Switching from exclusive pumping to nursing

Switching from exclusive pumping to nursing

Real-life: Baby is at 10 weeks now and I have been exclusively pumping. Exclusively pumping hasn't been easy. Each side takes 30-40 minutes of pumping and constant massaging to get the milk out. With exclusively pumping, it feels like I'm doing double the work and it's getting too much having to take care of baby and myself. I have built up a good supply now, and I want to gradually switch to nursing. Is it possible?

Learn how to latch

Some babies are naturally good feeders and can latch on pretty quickly. But for a lot of the exclusively pumping moms, the reason why we choose to exclusively pump is due to latching problems at the start. Hence, it may take some extra time and effort for a baby to re-learn how to latch on correctly again. 

Every baby is unique and the best thing you can do is to have a professional lactation expert observe and suggest methods that are customised to you and your baby. Engaging the services of a private lactation consultant may be too costly for some. A really good complimentary service offered by most councils is the drop-in breastfeeding clinics. Check your maternal and child health booklet for your nearest breastfeeding clinics. Plus, you get to meet other mums in breastfeeding clinics and make friends. 


It is very important to have skin-to-skin contact and let baby lay on your chest. Let your baby get used to hearing your heartbeat and being close to you. Slowly, guide your baby to your breast and brush your nipple over baby's lips. Do that a couple of times until your baby opens their lips. 

Be consistent

Some babies may be accustomed to feeding from a bottle, and not respond to the nipple. Do not feel discouraged. This is normal. It may take multiple tries to get your baby to respond to the nipple and latch on. Remember it is harder for your baby to drink milk from the breast than from a bottle. 

Offer a feed before your pumping session or when you see early hunger signs from your baby. Do not wait until your baby is too hungry. It is best to nurse when baby is calm and relaxed. 

For instance, if you decide to nurse baby in the morning, be consistent and try to let baby feed from the breast every day at around this time.

If you think baby needs more milk after nursing, you can offer a top-up bottle. If you feel like the breast isn't drained, you can also pump after nursing to maintain your supply. Gradually, as baby gets more accustomed to latching, your nursing session will also last longer. Eventually, your baby will be able to replace your pumping session. 

Slowly replace pumping sessions with nursing sessions

Take the lead from your baby as to how quickly you will replace other pumping sessions with nursing sessions. 

Your milk supply may change

You may be producing less milk, but this is natural since your milk supply is adjusting to your baby's appetite. 

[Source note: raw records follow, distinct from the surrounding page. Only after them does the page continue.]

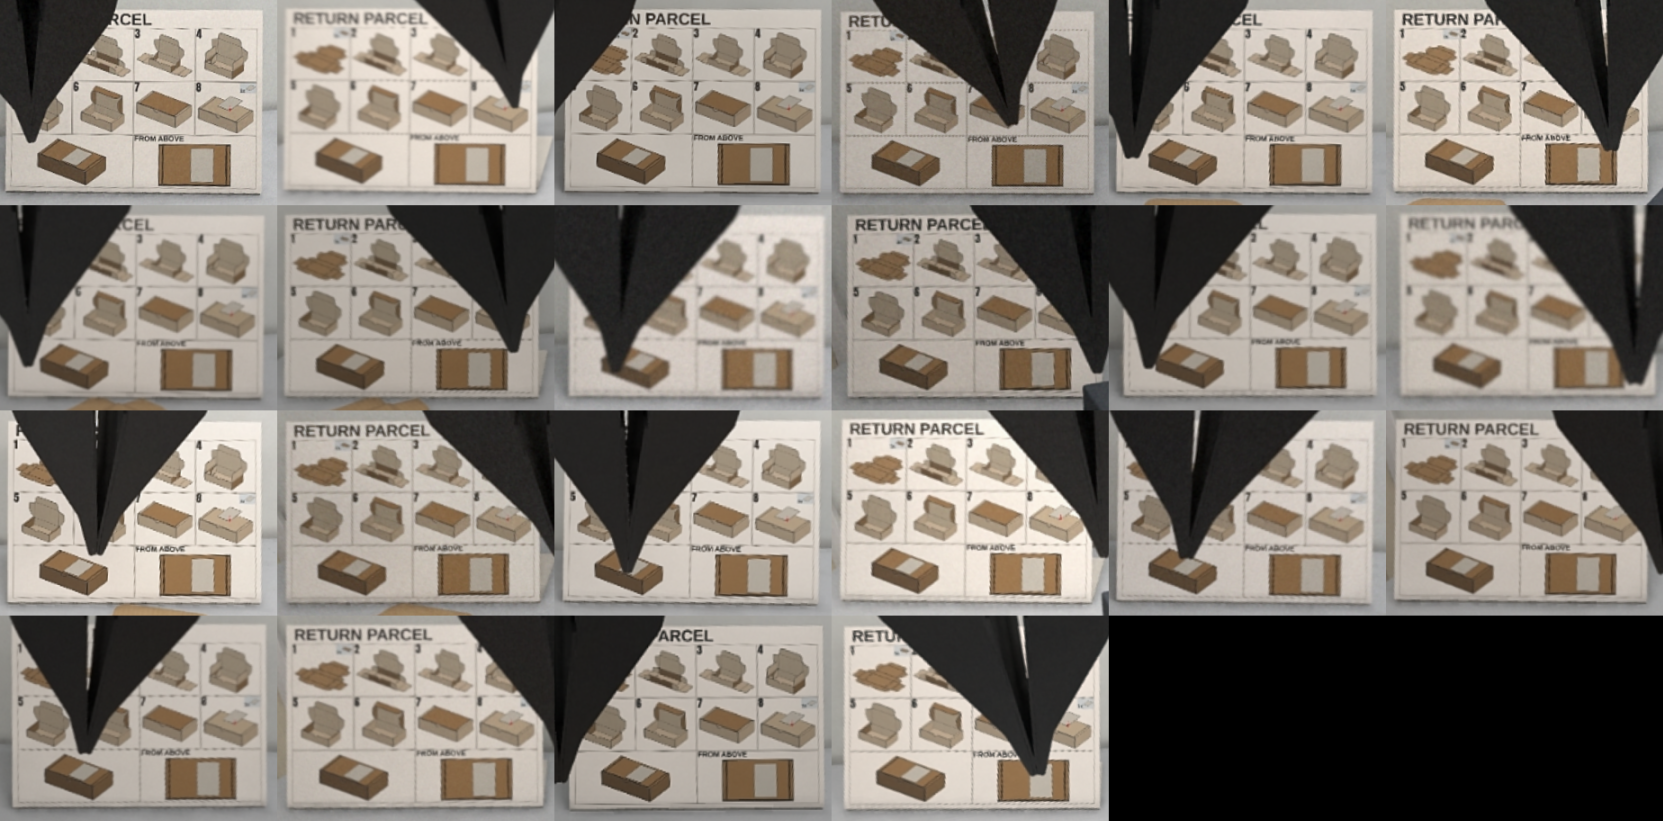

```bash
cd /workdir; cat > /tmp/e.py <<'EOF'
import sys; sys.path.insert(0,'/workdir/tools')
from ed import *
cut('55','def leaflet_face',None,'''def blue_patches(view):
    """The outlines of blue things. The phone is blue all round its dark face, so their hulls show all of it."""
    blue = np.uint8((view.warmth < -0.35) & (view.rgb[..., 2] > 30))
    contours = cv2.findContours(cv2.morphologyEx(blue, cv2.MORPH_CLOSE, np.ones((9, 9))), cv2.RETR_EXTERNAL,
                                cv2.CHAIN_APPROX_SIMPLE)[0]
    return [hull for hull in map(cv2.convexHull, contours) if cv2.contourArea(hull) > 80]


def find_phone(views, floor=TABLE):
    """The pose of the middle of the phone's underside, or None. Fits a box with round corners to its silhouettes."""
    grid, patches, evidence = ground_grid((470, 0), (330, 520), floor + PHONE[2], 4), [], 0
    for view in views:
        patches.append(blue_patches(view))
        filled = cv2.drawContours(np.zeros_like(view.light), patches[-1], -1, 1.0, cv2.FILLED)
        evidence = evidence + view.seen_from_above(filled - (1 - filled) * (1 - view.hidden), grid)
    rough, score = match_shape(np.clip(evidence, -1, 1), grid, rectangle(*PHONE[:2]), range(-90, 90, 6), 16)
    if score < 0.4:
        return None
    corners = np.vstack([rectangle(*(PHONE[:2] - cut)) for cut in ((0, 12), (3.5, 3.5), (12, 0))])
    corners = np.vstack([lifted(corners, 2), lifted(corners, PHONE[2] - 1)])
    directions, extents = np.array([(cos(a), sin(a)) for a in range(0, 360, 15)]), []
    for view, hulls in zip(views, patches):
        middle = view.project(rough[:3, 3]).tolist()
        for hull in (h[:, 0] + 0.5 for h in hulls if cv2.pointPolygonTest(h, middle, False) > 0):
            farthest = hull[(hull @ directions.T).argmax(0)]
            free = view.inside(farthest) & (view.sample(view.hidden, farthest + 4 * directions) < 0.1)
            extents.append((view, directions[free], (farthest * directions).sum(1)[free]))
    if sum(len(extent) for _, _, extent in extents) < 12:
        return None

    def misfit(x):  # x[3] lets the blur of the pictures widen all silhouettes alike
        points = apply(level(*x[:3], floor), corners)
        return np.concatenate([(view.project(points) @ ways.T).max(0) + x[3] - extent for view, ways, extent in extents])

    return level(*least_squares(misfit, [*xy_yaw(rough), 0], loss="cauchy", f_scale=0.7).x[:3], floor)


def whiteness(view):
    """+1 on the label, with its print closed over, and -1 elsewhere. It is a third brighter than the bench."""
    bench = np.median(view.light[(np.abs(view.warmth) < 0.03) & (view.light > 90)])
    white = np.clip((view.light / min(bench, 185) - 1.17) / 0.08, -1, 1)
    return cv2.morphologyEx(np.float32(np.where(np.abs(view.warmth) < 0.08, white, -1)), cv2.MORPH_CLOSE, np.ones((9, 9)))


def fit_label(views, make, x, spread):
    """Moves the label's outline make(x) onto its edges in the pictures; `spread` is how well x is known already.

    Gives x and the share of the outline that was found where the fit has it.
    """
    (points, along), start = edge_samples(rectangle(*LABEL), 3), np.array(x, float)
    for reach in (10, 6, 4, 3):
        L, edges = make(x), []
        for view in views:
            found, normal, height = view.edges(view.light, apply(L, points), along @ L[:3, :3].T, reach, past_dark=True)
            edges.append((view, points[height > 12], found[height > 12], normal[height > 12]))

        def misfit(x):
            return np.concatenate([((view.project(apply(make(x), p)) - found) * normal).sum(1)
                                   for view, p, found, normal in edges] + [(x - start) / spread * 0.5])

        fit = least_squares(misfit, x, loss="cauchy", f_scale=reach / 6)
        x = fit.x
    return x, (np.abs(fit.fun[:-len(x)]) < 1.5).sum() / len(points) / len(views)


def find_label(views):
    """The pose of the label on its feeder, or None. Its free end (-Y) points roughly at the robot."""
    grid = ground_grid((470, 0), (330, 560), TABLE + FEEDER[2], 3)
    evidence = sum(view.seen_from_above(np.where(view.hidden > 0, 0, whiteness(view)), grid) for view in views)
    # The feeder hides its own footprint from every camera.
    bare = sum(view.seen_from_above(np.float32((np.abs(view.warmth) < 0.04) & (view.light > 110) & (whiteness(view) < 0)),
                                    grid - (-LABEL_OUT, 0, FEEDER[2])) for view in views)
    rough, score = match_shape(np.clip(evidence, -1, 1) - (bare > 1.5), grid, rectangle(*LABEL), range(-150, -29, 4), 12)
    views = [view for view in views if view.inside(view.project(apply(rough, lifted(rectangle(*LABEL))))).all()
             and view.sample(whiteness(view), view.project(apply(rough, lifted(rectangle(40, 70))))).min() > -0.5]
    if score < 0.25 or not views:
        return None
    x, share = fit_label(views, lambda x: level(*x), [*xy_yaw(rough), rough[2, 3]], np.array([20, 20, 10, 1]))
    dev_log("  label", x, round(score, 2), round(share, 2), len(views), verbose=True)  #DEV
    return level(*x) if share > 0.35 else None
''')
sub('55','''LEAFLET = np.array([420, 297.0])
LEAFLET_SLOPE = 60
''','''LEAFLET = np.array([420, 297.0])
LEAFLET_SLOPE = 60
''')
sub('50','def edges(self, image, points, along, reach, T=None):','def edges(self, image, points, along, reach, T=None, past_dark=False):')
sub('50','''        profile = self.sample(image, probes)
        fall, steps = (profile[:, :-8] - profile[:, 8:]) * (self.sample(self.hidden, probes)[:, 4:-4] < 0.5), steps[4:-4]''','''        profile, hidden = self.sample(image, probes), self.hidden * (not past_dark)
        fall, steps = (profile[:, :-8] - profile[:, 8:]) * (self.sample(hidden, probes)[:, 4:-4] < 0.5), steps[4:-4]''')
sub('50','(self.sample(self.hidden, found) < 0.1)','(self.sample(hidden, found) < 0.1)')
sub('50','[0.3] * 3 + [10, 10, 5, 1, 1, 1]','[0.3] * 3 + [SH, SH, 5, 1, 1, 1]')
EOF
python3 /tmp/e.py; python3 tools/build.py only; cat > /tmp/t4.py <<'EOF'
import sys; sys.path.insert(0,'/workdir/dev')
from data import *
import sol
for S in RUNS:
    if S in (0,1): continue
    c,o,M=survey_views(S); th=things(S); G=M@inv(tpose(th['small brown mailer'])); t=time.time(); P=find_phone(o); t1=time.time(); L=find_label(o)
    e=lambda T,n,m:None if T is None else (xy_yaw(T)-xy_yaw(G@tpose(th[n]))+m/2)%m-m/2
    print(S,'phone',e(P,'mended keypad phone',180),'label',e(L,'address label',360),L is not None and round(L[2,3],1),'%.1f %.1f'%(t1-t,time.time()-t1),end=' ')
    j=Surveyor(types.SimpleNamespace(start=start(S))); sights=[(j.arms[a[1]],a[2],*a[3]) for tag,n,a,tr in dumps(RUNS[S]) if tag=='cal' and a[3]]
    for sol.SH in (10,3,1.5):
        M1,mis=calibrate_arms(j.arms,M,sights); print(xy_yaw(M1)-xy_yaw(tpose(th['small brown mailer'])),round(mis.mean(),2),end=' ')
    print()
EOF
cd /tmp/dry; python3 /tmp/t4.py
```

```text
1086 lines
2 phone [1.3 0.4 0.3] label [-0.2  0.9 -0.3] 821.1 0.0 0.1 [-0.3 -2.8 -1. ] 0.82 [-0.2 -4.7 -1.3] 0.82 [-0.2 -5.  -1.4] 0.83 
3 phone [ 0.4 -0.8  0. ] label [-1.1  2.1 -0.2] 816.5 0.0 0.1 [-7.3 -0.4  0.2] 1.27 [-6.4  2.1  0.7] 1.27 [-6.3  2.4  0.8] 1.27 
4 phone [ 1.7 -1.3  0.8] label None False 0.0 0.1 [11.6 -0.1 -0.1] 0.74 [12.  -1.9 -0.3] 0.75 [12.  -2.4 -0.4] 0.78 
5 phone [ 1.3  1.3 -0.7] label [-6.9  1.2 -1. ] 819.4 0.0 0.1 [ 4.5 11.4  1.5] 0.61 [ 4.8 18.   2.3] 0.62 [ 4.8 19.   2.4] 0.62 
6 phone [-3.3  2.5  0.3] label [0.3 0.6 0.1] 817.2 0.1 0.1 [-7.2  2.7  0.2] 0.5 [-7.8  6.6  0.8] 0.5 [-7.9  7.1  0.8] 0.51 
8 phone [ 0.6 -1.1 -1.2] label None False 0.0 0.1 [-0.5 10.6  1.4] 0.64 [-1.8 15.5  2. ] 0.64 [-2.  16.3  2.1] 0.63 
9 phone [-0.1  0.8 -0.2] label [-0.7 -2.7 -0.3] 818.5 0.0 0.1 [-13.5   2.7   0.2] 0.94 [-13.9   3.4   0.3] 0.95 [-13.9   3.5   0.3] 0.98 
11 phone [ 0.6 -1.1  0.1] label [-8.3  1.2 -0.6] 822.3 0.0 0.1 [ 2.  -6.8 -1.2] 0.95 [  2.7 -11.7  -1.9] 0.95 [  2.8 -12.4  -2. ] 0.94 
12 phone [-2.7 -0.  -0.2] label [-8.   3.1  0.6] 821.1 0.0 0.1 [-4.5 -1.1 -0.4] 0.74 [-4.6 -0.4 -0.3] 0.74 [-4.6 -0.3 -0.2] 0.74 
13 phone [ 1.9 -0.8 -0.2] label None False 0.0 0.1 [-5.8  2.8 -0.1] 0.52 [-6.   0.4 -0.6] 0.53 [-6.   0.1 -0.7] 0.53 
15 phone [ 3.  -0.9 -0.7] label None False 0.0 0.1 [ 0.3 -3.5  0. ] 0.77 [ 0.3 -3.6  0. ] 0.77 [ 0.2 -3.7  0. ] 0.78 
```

You can have the best of both worlds

The two options do not have to be mutually exclusive. You can enjoy having flexibility depending on the kind of days you're having. With nursing, you can enjoy the special bond with baby and not have to do the extra tasks of washing bottles and carrying breast pump when you're out. With pumping, you can get your husband to take part and feed. Plus you do not have to feel the pressure of being the only person who can feed your baby.





Brianna said:

So in the hospital in the first two days I breast fed and sometimes supplemented with formula because I wasn’t making enough the nurses said my baby was the hungriest they’ve ever seen. I have pumped for almost nine weeks because it hurt too bad to nurse and have been only giving her my milk that I’ve pumped. I now make eight ounces on my right and about 4-6 on my left but my baby only eats 4. Or that’s what she drinks with feeling content and not throwing up half. Today I decided to try and nurse her again means she has a bigger mouth and my nipples have gotten used to being used. And she latched right away on my right and she did for about 15 minutes and then I burped her and she threw up a little so then I gave her my left and she had a little but started to swerve away from it so I took her off and she seemed content so I knew she was done. Then she threw up so much like enough to be 4 or 5 ounces so I knew she drank too much. My baby is a baby who doesn’t stop no matter how full she is unless she just can’t anymore and throws up. So if I wanted to only nurse her how would I switch to just nursing if just one breast makes 8 ounces in 15 minutes how do I make sure she gets to empty both and gets full but also get my breasts used to making just what she needs instead of double? My nipples are like itching right now and I don’t know if it’s from pain or irritation. Someone please help me I start school tomorrow and I bring her with so I could nurse her exclusively if I wanted to

Portsha Franklin

Portsha Franklin said:

Not sure how long ago this post was but Brianna you are doing great and I would love to connect with you!
I think you may have to consider shorter feeds more often until you find out your rhythm and how much your baby can get without throwing up.